Appellees insist that the burden was on the plaintiff to show that it did not have notice of the bankruptcy, and did not meet that burden. Plaintiff's replication does allege that it did not have such notice. Does that allegation impose on plaintiff a burden which the law did not cast on it? Negative averments in pleading need not be proved by the one so doing unless his action or defense is grounded upon it. Freeman v. Blount,172 Ala. 655, 55 So. 293; New York Life Ins. Co. v. Beason,229 Ala. 140, 155 So. 530; Walker v. Palmer, 24 Ala. 358.
This principle applies to an allegation of an absence of notice. Carroll v. Malone, 28 Ala. 521, 525; Hunt's Heirs v. Ellison's Heirs, 32 Ala. 173, 213; Somerall v. Citizens' Bank,211 Ala. 630, 101 So. 429; Slaughter v. First National Bank,109 Ala. 157, 19 So. 430; Elmore County Bank v. Avant, 189 Ala. 418,66 So. 509.
The burden here was not on plaintiff to prove an absence of notice by it of the bankruptcy proceeding. We cannot say that on the issue so made by the plea and replication the defendant executor was due the affirmative charge.
Appellant also filed a replication that the bankrupt promised to pay the debt after he had been adjudged a bankrupt and after he was discharged. This is of course a good answer to the plea. Harvey v. Bodman, 212 Ala. 503, 103 So. 569; Nix Son v. Choate, 216 Ala. 189, 113 So. 16.
The evidence was probably sufficient to carry that issue to the jury also. 8 Corpus Juris Secundum, Bankruptcy, § 587, p. 1591; Dantzler v. Scheuer, 203 Ala. 89, 82 So. 103. Its effect is not necessary to a decision now to be made.
The defendant Carrye B. Jaffe, individually, also pleaded that she signed the note as security for her husband's debt. She was not due an affirmative instruction on that issue, but discussion of it by us would not be appropriate in the light of the new trial to be had. Moreover, plaintiff also replied that it was a holder in due course of the note without notice of such defense. This issue was also one for the jury.
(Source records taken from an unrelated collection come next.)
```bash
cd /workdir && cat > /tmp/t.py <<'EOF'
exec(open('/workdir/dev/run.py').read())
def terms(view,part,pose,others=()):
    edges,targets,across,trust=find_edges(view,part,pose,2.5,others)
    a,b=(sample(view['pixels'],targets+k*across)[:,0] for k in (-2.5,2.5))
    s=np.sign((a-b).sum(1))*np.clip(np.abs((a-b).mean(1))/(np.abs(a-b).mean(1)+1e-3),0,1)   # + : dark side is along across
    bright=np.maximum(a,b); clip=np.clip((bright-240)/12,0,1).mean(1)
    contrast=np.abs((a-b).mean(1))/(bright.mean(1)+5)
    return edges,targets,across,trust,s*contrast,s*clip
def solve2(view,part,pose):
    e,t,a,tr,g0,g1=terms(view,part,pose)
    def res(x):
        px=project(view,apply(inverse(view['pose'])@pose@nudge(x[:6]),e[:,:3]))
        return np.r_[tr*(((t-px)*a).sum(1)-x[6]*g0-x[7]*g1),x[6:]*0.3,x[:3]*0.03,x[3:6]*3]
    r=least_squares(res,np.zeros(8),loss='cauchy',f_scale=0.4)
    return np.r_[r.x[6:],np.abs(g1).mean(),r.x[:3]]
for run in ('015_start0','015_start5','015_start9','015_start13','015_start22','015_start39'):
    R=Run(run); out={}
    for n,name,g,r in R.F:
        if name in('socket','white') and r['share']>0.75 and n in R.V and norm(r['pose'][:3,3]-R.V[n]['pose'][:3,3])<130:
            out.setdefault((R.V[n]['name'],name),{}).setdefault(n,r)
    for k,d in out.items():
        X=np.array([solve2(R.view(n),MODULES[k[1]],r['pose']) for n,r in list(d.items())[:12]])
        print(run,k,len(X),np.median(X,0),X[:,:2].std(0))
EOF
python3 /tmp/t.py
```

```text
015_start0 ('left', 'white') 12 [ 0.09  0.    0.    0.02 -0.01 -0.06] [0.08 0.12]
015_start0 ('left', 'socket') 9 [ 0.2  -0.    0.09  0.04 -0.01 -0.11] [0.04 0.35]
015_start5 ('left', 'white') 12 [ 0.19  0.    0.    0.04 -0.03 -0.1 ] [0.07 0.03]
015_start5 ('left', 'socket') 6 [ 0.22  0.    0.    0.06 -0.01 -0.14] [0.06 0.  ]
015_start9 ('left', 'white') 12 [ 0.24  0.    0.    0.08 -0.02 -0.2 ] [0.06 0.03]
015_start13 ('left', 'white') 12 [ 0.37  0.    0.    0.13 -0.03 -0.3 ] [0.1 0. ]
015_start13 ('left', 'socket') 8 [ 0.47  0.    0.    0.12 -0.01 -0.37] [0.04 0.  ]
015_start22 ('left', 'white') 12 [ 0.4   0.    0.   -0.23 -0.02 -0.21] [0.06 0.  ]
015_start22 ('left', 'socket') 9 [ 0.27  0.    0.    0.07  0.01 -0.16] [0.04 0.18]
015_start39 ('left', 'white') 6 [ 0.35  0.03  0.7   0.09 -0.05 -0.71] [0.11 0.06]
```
There was evidence of the facts alleged in pleas 4 and 6, and the verdict of the jury could have been based on those pleas. Defendants were not due the affirmative charge on other pleas, so that there was *Page 573 prejudicial error in overruling demurrer to pleas 4 and 6, for which the judgment must be reversed.
Reversed and remanded.
THOMAS, BROWN, and LIVINGSTON, JJ., concur.